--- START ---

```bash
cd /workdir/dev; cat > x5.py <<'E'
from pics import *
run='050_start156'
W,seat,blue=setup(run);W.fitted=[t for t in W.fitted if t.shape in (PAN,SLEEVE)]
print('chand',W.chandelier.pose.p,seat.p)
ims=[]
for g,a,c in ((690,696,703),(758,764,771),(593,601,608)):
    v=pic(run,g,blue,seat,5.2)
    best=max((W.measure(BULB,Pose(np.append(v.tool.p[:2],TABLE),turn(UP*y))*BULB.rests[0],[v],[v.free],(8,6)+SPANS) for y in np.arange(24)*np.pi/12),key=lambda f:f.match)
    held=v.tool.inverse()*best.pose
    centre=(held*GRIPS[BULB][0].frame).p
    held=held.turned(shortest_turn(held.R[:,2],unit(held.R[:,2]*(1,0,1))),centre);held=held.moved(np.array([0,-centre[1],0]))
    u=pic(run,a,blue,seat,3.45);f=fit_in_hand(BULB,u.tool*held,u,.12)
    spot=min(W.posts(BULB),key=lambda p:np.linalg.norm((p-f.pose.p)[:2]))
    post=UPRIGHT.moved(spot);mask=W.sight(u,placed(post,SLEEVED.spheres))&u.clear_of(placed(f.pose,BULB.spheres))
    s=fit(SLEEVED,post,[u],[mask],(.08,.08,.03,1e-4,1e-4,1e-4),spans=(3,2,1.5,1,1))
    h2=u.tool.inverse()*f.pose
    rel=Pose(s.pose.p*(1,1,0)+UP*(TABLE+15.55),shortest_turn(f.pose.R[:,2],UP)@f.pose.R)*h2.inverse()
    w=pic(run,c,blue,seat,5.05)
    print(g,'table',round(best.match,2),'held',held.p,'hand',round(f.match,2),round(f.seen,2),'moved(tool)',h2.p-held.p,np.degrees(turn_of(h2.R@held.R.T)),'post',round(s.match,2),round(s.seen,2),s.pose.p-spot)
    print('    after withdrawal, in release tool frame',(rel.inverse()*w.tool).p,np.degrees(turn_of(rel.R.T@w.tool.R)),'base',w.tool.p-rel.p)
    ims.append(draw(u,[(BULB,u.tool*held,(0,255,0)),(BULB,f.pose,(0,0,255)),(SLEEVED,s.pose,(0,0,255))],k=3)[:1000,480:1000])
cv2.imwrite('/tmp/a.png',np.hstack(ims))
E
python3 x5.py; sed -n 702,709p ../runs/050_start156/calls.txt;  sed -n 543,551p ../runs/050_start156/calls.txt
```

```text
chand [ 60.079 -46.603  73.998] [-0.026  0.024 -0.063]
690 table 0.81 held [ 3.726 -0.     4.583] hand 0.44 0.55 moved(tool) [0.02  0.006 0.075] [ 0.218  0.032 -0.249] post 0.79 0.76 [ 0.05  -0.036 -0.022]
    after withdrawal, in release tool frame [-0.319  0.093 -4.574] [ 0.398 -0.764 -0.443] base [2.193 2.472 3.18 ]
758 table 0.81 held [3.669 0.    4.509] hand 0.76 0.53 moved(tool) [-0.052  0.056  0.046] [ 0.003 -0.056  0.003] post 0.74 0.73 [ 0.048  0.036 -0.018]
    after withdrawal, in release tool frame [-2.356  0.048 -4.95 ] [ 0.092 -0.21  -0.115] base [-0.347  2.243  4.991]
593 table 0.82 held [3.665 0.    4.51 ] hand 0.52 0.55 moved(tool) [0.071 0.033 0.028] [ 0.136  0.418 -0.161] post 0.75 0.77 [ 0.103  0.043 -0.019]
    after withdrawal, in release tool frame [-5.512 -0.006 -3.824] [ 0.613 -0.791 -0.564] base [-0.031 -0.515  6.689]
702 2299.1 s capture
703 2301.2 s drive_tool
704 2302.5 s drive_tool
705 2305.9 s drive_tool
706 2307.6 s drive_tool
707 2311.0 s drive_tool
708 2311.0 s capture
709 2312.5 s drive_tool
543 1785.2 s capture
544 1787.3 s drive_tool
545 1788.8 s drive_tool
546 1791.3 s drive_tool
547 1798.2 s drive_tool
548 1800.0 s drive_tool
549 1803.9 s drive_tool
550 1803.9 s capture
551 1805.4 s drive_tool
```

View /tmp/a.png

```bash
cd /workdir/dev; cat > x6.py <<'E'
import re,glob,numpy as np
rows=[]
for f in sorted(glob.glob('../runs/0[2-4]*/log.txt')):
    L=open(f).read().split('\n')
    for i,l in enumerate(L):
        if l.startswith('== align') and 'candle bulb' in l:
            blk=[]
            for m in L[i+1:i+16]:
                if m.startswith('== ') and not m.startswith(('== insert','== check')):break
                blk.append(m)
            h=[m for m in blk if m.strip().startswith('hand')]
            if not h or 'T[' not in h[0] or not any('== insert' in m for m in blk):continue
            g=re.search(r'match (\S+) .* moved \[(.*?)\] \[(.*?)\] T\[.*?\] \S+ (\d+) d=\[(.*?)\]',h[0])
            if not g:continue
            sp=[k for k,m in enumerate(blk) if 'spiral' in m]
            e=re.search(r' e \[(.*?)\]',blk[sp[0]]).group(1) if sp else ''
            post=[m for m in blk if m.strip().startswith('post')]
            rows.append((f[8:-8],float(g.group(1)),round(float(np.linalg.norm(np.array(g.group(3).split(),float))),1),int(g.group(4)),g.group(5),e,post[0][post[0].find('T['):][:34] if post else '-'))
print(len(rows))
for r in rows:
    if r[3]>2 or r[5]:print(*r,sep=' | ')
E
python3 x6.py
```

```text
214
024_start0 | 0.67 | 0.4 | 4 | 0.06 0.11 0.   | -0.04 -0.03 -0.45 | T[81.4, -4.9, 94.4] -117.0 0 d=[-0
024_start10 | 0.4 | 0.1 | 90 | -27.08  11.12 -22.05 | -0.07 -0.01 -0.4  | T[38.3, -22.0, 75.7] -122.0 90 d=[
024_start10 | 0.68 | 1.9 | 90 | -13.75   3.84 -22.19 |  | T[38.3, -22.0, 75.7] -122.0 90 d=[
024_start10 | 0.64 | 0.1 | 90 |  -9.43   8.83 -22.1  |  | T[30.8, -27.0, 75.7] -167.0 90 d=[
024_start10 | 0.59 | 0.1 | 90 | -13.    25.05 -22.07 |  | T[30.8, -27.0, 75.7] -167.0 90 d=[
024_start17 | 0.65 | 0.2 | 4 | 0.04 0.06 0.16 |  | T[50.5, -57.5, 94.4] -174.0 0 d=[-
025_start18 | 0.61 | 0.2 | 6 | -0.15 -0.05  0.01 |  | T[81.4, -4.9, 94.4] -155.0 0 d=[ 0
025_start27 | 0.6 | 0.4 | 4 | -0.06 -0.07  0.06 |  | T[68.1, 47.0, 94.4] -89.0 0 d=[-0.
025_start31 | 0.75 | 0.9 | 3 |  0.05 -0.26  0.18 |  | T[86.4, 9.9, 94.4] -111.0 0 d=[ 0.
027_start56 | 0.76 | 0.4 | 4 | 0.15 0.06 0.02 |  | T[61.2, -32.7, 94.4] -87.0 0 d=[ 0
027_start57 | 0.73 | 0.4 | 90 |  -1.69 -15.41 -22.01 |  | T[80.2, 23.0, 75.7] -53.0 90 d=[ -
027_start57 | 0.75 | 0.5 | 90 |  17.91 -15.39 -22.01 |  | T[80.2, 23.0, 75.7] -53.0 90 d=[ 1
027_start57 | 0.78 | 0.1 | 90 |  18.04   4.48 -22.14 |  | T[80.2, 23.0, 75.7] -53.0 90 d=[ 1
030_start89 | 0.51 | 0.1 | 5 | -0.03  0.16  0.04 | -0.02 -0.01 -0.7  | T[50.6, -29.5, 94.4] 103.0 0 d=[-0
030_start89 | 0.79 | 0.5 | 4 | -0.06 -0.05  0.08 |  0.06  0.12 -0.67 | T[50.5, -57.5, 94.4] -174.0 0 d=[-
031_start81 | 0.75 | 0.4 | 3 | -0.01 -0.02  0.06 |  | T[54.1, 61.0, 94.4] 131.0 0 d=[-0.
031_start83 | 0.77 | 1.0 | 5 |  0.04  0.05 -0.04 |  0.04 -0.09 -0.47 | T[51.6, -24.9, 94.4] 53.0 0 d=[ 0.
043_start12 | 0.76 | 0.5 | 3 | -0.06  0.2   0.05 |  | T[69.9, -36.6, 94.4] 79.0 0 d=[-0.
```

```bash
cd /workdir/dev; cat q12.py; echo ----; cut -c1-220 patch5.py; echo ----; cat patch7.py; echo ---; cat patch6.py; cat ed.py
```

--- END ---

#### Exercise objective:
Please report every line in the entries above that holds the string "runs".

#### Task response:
python3 x5.py; sed -n 702,709p ../runs/050_start156/calls.txt;  sed -n 543,551p ../runs/050_start156/calls.txt
for f in sorted(glob.glob('../runs/0[2-4]*/log.txt')):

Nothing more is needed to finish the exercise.